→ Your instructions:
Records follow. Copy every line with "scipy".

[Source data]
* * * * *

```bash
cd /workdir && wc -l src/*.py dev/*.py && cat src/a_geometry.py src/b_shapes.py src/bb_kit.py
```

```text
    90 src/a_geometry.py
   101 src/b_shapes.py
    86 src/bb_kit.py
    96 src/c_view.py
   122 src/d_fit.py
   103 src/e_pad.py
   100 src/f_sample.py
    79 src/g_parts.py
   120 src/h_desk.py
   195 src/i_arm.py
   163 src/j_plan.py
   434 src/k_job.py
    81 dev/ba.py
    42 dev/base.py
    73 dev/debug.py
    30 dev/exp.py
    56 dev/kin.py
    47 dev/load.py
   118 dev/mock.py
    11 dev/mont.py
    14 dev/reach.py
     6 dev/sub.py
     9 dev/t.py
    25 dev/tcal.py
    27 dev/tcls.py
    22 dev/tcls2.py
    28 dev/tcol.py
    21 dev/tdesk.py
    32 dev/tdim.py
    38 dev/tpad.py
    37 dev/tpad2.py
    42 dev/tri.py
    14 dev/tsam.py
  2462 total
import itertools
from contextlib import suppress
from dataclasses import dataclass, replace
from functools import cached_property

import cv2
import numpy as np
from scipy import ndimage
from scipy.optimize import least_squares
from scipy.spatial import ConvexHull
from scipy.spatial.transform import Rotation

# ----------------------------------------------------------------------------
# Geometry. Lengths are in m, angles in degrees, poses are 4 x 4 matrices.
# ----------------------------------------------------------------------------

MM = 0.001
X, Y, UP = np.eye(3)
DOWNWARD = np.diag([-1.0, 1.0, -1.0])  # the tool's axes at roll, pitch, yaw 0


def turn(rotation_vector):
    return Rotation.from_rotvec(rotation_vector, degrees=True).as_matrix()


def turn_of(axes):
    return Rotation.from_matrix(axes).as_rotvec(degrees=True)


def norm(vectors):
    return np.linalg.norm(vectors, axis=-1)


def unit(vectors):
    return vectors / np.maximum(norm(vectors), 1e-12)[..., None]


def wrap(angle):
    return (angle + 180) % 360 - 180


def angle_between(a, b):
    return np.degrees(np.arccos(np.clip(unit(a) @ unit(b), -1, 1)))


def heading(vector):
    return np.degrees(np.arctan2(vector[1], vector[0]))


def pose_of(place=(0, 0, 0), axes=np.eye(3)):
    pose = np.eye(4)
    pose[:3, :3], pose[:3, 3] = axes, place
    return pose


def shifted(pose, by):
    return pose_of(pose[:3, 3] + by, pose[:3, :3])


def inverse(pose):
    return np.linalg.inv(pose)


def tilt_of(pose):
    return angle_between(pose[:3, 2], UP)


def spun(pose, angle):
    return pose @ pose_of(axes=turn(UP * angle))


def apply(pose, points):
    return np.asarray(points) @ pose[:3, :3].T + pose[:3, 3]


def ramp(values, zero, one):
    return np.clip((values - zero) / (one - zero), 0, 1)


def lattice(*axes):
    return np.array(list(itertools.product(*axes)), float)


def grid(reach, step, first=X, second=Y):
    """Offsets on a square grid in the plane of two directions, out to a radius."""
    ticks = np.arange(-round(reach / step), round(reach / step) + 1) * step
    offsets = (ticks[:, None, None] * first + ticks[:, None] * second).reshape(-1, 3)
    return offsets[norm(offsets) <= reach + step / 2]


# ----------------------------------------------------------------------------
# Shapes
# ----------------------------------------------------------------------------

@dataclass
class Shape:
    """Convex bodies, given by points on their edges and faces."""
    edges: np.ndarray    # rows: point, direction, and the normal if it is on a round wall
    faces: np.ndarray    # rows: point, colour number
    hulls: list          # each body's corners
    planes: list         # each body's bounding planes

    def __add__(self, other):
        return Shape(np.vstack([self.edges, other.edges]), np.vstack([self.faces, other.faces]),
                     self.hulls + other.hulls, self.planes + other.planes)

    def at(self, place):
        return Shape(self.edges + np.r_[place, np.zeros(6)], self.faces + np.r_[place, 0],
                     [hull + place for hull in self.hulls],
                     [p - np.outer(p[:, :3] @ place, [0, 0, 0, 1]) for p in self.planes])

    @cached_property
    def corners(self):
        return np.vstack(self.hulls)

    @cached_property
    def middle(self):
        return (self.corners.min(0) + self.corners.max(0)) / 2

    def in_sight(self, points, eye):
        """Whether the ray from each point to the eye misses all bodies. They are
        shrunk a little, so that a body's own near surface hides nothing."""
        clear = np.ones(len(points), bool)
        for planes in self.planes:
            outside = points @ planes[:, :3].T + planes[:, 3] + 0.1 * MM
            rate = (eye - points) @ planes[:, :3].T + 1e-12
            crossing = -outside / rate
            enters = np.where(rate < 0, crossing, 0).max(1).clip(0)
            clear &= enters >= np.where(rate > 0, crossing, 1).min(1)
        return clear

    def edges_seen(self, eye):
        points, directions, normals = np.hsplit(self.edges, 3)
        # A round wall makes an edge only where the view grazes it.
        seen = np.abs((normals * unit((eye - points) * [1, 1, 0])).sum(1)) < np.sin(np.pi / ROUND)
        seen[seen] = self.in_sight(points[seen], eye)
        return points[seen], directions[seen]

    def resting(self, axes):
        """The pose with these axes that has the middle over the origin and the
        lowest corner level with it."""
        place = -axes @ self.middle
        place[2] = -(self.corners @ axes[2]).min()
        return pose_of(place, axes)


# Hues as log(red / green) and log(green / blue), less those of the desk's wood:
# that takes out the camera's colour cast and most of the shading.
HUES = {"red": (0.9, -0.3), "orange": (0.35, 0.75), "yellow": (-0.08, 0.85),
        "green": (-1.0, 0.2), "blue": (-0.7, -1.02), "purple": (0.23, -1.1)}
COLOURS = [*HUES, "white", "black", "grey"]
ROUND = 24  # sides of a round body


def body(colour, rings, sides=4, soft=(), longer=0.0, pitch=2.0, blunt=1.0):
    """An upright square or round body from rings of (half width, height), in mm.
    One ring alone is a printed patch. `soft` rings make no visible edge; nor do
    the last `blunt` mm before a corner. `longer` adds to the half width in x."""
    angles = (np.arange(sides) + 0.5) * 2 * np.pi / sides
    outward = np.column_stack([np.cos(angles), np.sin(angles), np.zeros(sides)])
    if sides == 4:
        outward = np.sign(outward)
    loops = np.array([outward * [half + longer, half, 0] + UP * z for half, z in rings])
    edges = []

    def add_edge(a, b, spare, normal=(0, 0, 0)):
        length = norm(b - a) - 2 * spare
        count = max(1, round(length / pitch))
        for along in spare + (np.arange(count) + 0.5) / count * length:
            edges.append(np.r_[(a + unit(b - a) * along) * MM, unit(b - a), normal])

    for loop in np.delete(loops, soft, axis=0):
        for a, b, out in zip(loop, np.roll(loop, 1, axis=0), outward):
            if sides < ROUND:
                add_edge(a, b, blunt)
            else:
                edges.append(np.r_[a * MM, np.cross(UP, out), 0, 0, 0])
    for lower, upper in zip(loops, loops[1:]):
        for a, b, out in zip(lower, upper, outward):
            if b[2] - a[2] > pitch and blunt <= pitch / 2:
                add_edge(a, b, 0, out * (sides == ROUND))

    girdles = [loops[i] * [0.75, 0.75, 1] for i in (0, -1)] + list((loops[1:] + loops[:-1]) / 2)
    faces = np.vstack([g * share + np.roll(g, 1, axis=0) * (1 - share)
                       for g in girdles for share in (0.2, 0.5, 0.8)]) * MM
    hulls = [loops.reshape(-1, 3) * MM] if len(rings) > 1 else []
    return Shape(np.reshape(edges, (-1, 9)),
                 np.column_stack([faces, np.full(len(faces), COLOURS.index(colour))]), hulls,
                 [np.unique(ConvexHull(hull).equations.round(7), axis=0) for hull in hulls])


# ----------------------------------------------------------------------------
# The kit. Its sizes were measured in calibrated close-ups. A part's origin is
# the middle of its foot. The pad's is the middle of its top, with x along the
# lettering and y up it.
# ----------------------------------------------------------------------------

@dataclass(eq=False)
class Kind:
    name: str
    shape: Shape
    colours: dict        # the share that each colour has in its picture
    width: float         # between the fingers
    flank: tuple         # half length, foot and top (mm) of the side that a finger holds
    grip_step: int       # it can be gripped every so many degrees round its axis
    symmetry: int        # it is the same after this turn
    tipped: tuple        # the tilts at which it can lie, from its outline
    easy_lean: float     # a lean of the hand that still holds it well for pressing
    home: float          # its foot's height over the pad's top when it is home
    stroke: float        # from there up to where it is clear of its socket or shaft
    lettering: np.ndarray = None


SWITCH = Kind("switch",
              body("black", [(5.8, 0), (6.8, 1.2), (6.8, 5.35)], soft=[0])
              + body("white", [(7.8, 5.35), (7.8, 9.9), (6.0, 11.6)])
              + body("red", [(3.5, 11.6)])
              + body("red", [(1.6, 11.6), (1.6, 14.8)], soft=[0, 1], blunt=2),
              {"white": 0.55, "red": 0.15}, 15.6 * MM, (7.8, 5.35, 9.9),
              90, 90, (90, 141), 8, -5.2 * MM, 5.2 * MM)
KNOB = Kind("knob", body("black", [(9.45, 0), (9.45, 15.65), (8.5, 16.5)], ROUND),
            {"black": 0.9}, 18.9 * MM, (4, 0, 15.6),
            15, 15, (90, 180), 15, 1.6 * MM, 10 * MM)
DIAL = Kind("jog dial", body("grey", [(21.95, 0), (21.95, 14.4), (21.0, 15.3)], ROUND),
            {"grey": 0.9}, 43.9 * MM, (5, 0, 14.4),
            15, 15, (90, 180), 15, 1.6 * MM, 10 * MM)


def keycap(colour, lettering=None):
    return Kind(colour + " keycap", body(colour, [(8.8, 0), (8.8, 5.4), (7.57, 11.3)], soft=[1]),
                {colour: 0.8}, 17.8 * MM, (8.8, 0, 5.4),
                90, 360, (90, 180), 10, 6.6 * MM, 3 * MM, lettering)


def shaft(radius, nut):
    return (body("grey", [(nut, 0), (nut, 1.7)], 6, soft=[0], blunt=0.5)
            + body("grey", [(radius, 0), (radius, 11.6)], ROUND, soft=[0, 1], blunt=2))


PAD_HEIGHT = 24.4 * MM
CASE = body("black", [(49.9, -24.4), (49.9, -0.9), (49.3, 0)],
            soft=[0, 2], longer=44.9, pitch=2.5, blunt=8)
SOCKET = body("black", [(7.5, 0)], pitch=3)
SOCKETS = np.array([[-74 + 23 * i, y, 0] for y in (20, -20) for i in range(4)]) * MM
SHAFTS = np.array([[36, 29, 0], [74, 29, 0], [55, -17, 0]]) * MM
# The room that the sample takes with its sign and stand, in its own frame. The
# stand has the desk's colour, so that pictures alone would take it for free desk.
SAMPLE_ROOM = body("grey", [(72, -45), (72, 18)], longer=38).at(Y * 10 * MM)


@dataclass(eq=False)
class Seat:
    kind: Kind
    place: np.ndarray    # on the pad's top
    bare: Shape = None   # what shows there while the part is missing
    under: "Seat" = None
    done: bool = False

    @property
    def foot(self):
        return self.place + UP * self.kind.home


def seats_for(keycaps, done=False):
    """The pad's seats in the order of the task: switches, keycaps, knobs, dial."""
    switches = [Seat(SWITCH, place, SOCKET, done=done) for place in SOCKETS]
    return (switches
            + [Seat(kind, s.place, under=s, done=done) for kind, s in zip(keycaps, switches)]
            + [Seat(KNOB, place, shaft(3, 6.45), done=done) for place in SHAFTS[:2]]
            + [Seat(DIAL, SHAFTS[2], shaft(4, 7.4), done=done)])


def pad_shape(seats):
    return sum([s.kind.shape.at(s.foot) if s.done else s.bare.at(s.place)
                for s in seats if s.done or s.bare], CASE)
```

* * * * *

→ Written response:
from scipy import ndimage
from scipy.optimize import least_squares
from scipy.spatial import ConvexHull
from scipy.spatial.transform import Rotation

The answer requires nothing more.